Он оборвал инспектора, хлопнув ладонью по деревянному столу.
– При чем? Вы что, не хотите их увидеть?
Офицер побледнел, сжал челюсти и кулаки, словно готовясь броситься на своего руководителя, но сдержал себя, и только обильный пот выдавал, каких усилий ему это стоило.
– Быть может, вы умрете раньше меня, Ваша Милость, – ответил он дрожащим от ненависти голосом.
– Вы смеете угрожать мне?
– Я – нет, но всегда следует опасаться своих друзей, Ваша Милость.
Офицер бросил рапорт на стол, повернулся на каблуках и яростно устремился к выходу.
Он посмотрел на часы: до назначенной встречи оставалось десять минут.

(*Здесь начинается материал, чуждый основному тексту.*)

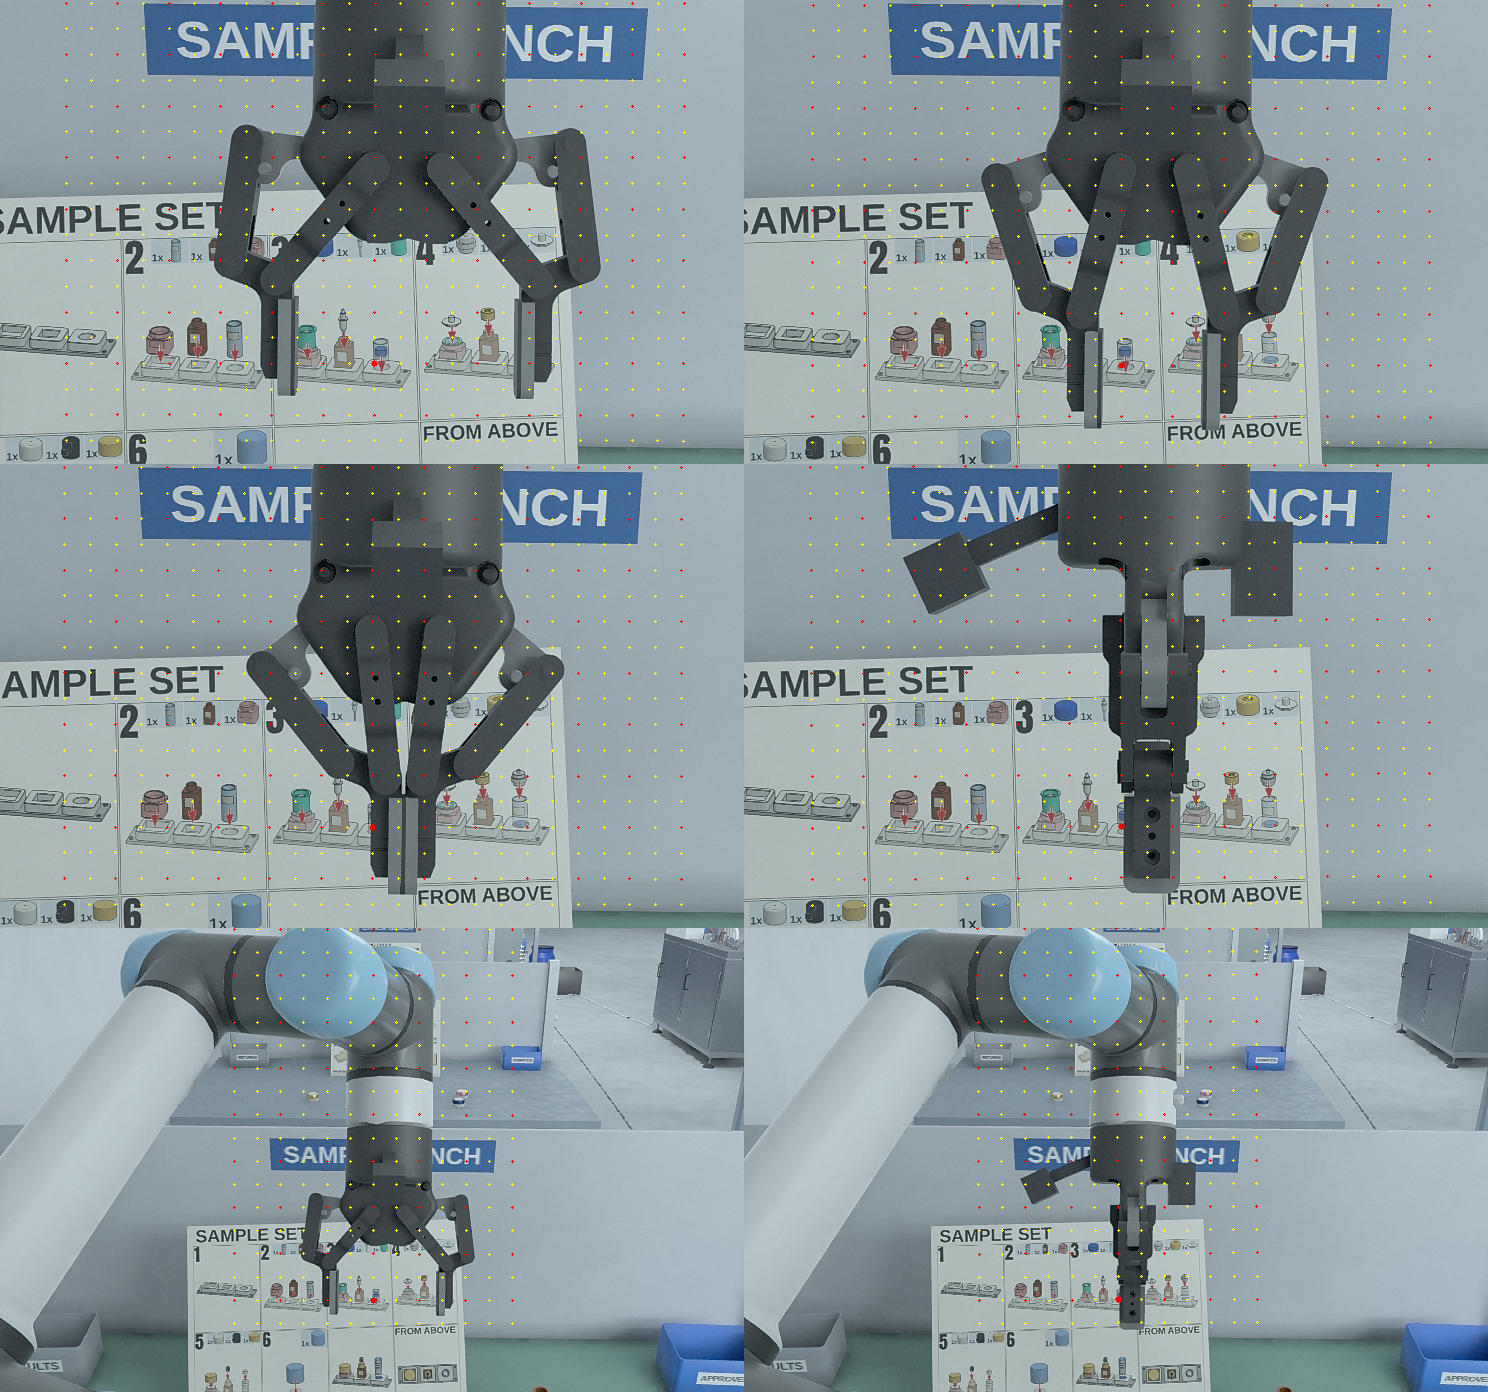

Он снова сел за стол и машинально положил последний рапорт на пачку других. Он сожалел, что не успел задержать офицера. Что тот имел в виду, говоря о недоверии к друзьям? Он отогнал эту мысль, нервно передернув плечами. Ни один инспектор не может знать, что происходит на самых нижних уровнях бункера. А вот за дерзость ему предстоит военный трибунал, где его приговорят к смерти. Нынешняя обстановка не благоприятствует тем, кто не смог совладать с нервами и тем или иным манером вышел из строя.
Англо-американец с двумя сотрудниками ожидал его в крохотном природном гроте, куда можно было добраться по старым вентиляционным трубам, в теории зацементированным. Они проделали небольшое отверстие в бронированной стене, чтобы встречаться в надежном и скрытом от всех месте, не покидая при этом гигантскую сферу бункера. Кроме них, никто не имел права проникать сюда. Комнаты и коридоры различных подземных уровней были напичканы подслушивающими устройствами и камерами наблюдения, и это было, наверное, единственное место, где можно было поговорить, не рискуя быть услышанным. Правда, приходилось мириться с грязью, влажностью и неописуемым запахом сточной ямы.
Англо-американец, пятидесятилетний человек с пепельными волосами, белыми ресницами и невыносимо светлыми глазами, встретил его с горькой складкой на губах, которую считал улыбкой. Двое других приветствовали его кивком: молодой человек с военной выправкой и бритым черепом, темноволосая женщина с жесткими чертами лица, затянутая в безупречный костюм. Лучи фонариков, казалось, вырезали их головы из скалы.
– Наше правительство попросило нас перейти к последнему этапу нашего плана, Ваша Милость, – без предисловий бросился в атаку англо-американец.
Он опустился на каменный столбик, служивший ему сиденьем и во время предыдущих встреч.